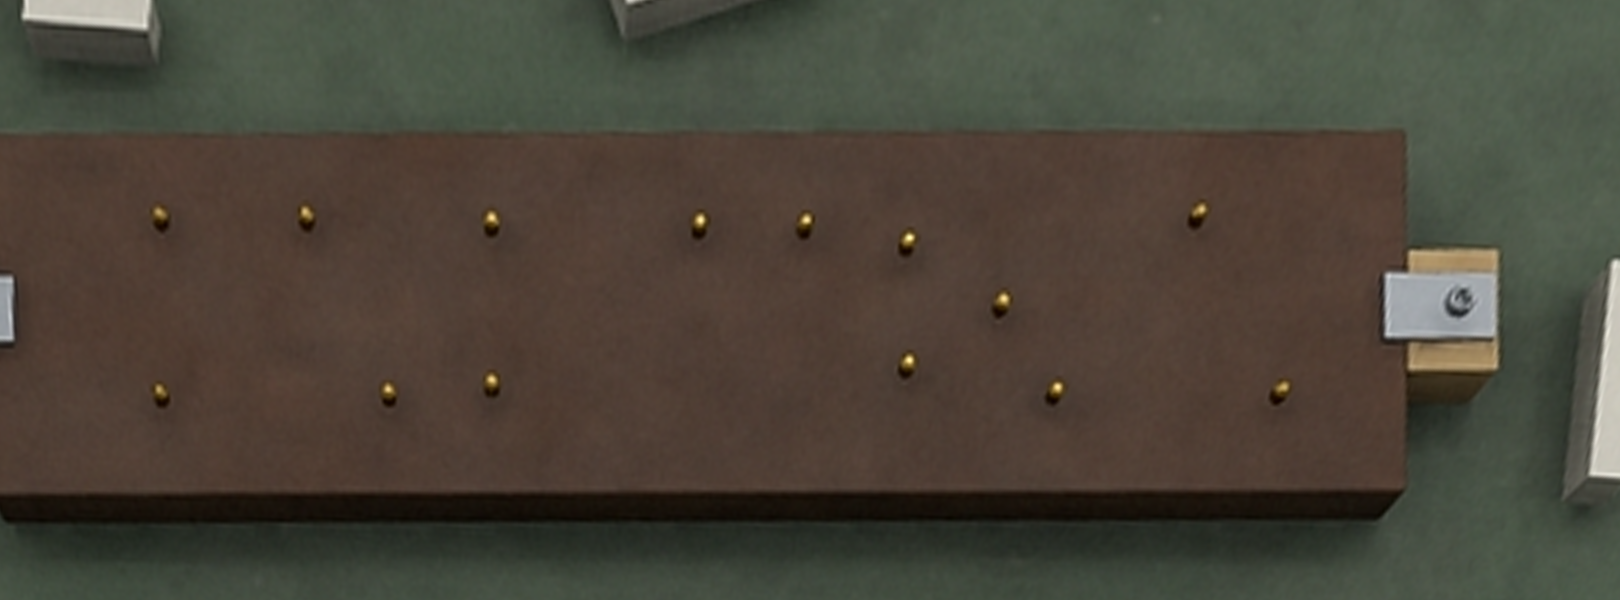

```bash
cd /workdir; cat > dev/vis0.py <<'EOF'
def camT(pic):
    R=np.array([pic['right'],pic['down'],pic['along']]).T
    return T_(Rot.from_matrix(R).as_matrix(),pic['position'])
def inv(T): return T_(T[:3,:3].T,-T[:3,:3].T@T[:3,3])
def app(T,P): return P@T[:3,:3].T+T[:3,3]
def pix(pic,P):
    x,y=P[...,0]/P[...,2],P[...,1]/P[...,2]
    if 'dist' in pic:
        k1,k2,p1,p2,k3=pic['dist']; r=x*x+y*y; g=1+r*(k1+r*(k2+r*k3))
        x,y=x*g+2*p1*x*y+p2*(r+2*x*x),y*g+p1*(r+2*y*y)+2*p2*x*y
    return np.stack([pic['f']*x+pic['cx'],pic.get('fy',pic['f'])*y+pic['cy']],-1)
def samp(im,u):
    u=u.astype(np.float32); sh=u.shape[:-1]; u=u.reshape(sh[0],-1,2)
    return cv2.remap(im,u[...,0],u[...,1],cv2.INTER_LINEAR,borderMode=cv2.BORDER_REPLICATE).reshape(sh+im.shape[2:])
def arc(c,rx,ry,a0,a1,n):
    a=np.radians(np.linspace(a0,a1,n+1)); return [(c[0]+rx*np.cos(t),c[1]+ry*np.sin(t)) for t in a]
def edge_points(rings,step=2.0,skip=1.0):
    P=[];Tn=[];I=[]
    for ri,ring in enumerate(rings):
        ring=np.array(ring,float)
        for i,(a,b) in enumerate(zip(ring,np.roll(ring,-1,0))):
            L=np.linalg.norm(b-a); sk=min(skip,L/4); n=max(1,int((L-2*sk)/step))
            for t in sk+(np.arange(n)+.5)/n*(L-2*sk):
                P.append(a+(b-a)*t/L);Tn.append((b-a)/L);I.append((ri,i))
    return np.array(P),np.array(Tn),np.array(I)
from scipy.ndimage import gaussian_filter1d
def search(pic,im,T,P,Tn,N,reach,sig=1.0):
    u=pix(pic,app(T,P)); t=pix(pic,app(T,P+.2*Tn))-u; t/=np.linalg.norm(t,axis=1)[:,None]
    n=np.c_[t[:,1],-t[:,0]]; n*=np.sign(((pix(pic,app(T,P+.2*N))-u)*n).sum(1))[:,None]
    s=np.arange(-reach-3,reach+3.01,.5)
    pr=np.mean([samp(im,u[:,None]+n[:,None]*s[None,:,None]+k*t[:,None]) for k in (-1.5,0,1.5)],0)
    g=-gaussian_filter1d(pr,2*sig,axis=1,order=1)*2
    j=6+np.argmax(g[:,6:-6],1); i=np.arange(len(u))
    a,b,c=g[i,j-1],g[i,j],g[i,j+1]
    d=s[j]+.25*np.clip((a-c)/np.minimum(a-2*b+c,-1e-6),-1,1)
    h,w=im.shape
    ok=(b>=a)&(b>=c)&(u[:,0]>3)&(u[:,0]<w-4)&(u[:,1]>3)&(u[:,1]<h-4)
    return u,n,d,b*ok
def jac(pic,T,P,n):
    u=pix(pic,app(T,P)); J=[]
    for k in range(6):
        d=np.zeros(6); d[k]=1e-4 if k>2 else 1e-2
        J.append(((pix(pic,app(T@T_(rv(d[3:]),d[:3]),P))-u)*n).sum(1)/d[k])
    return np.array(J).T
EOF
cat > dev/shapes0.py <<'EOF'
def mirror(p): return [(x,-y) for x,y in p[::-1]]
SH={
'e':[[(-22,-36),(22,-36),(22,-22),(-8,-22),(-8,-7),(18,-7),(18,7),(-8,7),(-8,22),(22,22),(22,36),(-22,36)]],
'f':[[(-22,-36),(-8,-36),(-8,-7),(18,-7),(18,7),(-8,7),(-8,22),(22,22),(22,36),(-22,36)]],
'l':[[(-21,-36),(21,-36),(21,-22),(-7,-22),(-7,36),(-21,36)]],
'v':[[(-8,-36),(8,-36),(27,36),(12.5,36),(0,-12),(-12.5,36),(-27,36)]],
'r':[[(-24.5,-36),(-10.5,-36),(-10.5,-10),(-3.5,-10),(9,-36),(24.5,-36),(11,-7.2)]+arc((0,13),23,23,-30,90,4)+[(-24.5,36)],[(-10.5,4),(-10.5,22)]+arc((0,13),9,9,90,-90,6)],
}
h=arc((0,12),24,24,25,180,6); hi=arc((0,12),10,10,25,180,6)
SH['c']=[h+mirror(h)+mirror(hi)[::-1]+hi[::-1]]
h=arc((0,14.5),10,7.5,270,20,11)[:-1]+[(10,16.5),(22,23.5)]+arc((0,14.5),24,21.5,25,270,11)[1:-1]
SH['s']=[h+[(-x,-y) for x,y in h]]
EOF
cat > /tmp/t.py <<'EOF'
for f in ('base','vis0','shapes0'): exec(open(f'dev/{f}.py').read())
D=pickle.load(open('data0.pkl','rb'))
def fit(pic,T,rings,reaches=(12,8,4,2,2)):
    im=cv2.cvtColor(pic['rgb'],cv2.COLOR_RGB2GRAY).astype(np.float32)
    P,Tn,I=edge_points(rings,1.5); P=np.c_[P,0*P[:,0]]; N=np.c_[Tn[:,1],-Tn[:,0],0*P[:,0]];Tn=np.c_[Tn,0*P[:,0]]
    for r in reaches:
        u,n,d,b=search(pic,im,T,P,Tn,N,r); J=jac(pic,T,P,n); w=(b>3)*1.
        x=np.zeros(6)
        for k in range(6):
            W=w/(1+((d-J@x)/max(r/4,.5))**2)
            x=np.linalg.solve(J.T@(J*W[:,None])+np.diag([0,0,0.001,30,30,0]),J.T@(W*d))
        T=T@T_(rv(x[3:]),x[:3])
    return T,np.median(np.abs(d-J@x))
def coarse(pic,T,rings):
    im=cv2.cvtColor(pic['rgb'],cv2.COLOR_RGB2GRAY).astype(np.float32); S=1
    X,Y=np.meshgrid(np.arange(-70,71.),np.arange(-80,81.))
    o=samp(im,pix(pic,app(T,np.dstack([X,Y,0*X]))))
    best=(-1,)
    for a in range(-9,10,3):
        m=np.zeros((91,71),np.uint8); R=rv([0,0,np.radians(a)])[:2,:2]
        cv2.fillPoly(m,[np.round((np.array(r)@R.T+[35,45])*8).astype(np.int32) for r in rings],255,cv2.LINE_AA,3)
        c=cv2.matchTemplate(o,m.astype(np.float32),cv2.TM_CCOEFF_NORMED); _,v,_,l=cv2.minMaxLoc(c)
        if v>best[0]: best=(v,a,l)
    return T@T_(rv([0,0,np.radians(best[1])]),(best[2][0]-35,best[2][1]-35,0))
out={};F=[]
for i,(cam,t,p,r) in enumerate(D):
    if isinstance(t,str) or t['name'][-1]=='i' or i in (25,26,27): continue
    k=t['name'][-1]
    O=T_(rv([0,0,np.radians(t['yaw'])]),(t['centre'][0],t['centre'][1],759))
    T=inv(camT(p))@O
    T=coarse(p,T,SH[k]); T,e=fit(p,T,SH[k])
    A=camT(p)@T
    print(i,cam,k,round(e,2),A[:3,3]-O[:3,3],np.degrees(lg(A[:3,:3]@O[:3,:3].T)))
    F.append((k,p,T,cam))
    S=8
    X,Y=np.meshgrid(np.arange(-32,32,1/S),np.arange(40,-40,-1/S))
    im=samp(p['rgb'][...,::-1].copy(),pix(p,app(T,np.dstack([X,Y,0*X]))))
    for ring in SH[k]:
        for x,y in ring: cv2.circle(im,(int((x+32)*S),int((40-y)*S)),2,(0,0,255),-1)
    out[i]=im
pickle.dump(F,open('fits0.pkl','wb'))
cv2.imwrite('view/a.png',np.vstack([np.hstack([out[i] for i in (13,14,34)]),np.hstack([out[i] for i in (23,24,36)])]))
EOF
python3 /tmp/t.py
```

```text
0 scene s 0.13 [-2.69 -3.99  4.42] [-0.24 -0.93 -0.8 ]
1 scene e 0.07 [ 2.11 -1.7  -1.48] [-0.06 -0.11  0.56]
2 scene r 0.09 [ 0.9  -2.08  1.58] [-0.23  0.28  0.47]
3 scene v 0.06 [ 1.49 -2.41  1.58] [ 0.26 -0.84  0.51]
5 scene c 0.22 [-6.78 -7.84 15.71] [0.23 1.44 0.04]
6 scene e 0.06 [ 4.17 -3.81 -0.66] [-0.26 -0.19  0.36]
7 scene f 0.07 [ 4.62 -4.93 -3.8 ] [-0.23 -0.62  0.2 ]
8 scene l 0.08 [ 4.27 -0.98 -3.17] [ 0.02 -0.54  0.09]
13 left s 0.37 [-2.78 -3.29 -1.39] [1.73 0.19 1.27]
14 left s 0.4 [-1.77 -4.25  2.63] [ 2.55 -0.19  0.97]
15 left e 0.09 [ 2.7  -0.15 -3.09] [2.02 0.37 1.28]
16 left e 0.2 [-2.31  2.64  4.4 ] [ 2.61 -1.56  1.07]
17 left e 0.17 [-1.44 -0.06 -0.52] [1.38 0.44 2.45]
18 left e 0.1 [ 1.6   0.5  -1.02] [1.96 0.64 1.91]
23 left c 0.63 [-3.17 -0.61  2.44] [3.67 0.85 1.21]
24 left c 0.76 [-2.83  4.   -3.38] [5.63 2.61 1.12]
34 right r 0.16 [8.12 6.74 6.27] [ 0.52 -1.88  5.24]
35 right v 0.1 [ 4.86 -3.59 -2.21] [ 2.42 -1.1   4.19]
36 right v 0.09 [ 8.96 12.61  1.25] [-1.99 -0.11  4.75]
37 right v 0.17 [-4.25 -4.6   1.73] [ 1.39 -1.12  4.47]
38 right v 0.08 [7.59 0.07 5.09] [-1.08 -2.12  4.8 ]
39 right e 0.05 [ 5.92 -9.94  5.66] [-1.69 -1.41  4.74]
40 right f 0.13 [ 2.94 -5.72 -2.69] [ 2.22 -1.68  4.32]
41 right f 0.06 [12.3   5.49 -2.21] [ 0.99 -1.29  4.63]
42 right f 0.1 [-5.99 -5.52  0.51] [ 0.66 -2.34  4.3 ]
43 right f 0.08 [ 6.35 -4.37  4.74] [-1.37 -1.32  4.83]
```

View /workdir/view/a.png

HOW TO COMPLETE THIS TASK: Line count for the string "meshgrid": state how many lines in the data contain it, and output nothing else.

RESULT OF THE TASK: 2